杜士仪看着这一对年纪很不小的夫妻重现了从前那女方不饶人,男方连讨饶的一幕,恍惚间只觉得又回到了当年还在云州时的情景,不禁为之莞尔。还不等他开口,牙帐门帘打起,却是两鬓微霜的公孙大娘一手一个拉了两个孩子进来。知道这是罗盈和岳五娘生的那对龙凤胎,他不禁极其纳罕,盯着两人瞧了好一会儿,他便发现,说是龙凤胎,两个孩子却还是能从五官上看出不同来,可问题就在于……儿子更像岳五娘,女儿更像罗盈!
尽管当年罗盈这个小和尚长得并不寒碜,可如今女儿只是清秀,儿子却一副绝世之姿,着实就让人捏一把汗了!
岳五娘显然也知道一双儿女的这点缺陷,可却毫不在乎,上前拉过儿女走到杜士仪面前,炫耀似的说道:“虽说当初生下他们着实让我吃了不少苦头,可如今看看他们,我就心满意足了。无敌,无双,见过你们杜伯伯。”
杜士仪当年听说罗盈得了一对双生儿女,还备了厚厚一份礼送上,那时候只知道儿女尚未起名,如今听到岳五娘口中唤出的这名字,他着实给吓得不轻。罗无敌,罗无双?这样的名字实在是太过威武霸气,平时罗盈叫人的时候,心里就没打个颤吗?他正扭头看罗盈的表情,两个孩子就全都叫起了人,一口一个杜伯伯,听得他立刻就把这些许问题都丢到了爪哇国。早就打算来此的他拿出了预备已久的礼物,却不是什么玉佩之类的表记。
“这是雌雄两把匕首,还未开锋的,等你们再大两岁,我再命人来,为这两把匕首开锋!”
两个小家伙立刻喜形于色双双谢过,可紧跟着接过东西是,姐弟俩却因为谁拿雄剑,谁拿雌剑而斗起嘴来,最后各自不相让,竟是在那猜拳定胜负。见此情景,公孙大娘就笑着说道:“他们就是这样子,别看一个长得像罗盈,一个长得像五娘,可骨子里的性子却都随了他们阿娘,固执得很,幸好是一儿一女,如果两个都是儿子,非得打破头不可!”

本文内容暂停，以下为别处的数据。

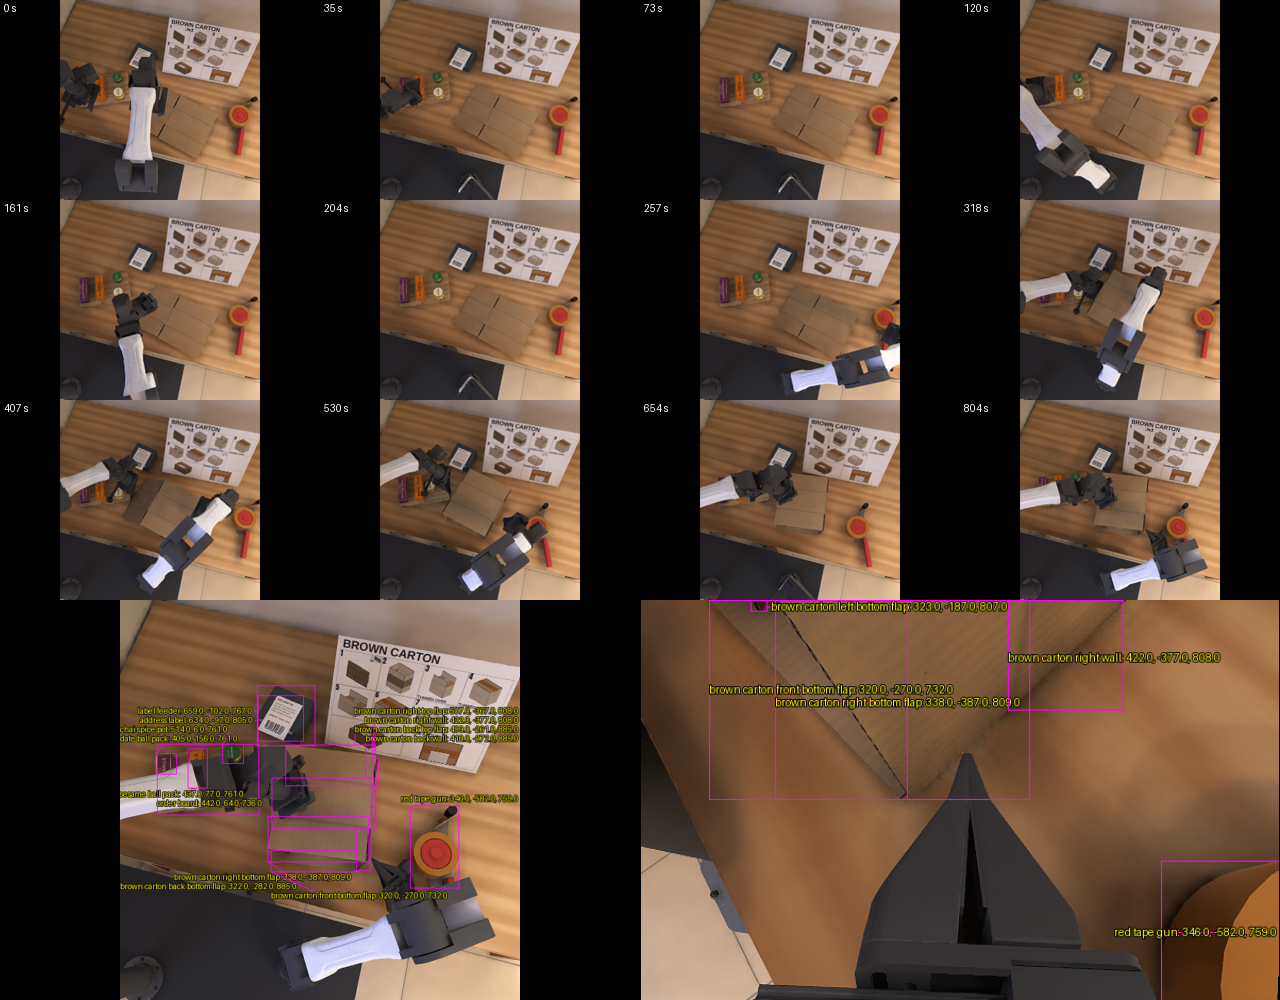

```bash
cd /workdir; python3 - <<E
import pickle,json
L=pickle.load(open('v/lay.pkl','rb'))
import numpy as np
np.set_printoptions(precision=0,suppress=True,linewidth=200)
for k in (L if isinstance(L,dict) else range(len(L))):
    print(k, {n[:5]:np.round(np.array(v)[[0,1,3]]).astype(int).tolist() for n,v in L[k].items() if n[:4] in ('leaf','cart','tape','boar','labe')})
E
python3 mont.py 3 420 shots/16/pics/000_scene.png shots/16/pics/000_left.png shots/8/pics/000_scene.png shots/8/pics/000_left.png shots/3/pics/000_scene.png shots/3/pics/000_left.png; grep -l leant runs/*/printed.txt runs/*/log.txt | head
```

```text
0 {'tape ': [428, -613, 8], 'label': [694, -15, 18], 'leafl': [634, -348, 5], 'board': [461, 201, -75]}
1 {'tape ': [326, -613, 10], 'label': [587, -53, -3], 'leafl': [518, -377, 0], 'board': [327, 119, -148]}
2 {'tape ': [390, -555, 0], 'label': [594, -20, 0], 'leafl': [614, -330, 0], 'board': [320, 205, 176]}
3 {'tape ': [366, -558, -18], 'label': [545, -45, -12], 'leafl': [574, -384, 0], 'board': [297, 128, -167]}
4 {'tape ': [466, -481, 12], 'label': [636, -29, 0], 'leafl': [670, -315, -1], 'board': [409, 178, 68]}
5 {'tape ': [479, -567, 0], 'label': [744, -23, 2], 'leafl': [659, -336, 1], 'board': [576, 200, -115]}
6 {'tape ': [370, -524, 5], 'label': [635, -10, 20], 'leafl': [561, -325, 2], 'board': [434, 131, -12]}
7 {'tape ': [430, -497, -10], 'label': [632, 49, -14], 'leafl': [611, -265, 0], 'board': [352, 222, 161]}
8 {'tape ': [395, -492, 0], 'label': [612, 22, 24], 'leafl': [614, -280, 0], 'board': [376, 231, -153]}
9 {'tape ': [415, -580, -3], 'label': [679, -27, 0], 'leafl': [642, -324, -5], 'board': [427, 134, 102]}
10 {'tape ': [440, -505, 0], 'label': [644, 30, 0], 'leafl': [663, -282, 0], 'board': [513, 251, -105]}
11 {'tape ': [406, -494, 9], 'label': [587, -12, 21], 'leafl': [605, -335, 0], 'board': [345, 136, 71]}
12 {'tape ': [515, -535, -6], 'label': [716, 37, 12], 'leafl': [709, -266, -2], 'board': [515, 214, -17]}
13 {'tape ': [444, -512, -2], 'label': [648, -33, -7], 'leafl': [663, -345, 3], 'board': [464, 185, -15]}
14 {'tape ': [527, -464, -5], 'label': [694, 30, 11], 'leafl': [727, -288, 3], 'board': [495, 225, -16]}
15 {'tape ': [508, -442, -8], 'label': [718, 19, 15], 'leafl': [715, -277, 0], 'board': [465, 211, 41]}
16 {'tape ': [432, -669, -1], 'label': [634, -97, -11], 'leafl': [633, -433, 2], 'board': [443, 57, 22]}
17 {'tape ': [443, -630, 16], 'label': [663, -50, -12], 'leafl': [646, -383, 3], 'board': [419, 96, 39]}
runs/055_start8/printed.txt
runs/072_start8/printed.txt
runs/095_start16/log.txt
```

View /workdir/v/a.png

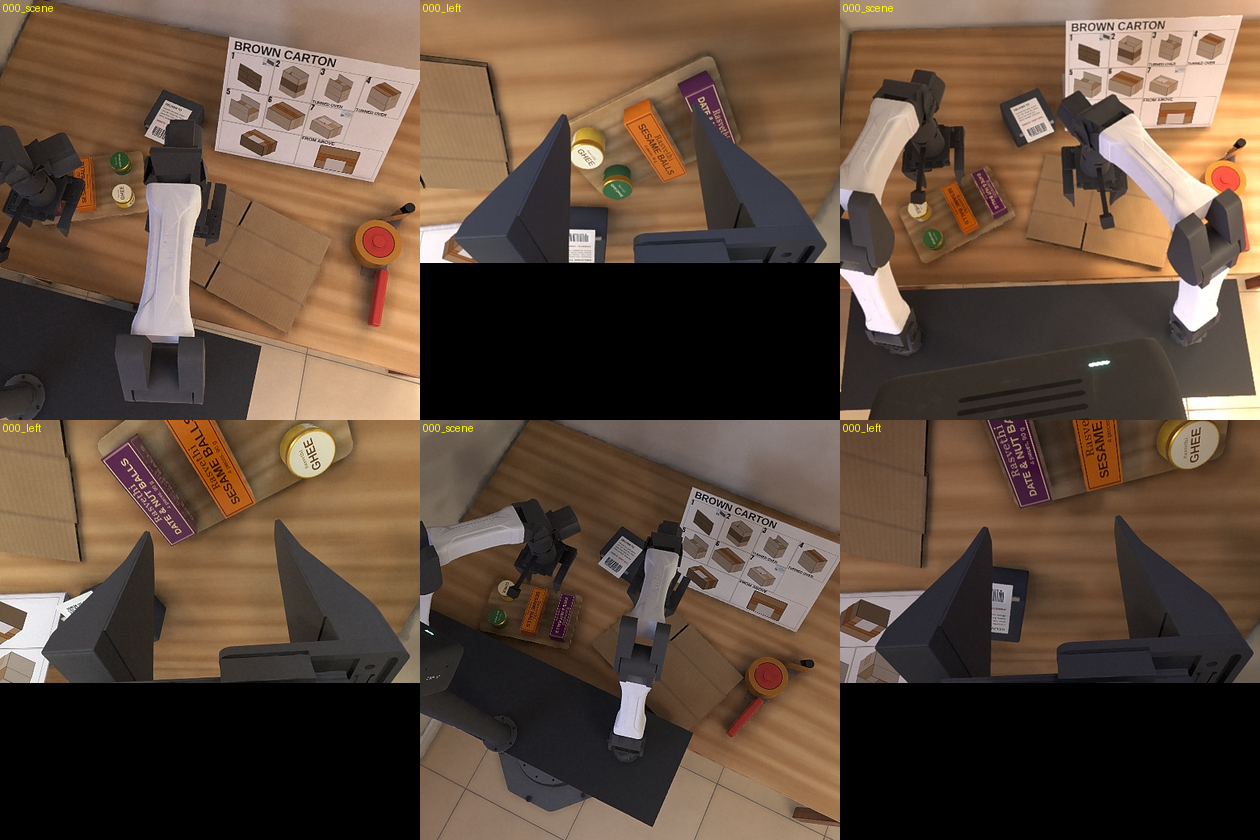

杜士仪见那边厢已经分出了胜负,女儿罗无双得意洋洋,儿子罗无敌垂头丧气,他不禁哑然失笑,这才问及公孙大娘近况。这位昔日宫中剑舞无双的名家,如今脱困而出多年,自是精气神绝佳:“托你的福,天天有的是良才美质可供教导,又身处这广阔的天地,哪里还会有什么不好?不说是我,就连你特地送到这里的那位太真娘子,如今也开朗了许多。只是李瑛他们兄弟三个和薛娘子也都在这里,下头需得小心不让他们两拨人碰上。”
亲疏有别,杜士仪听到玉奴的消息,立刻开口问道:“玉奴一切都好?”
“好,常常骑马到外头去闲逛,前一阵子竟然对剑营起了兴趣,磨着我要学剑术,我都不好意思说她年纪大了,学这些有些晚了,拗不过她就教了两手。”岳五娘原本对皇家人一点好感都没有,可玉奴是杜士仪的徒弟,她爱屋及乌,也总得对人好一些,“李瑛他们也倒是奇怪,我原以为他们未必留得住,谁知道罗盈给了他们三个选择,他们对于回中原做富家翁之事一口回绝,对于西行游历之事也不置可否,竟是心安理得留下来了。”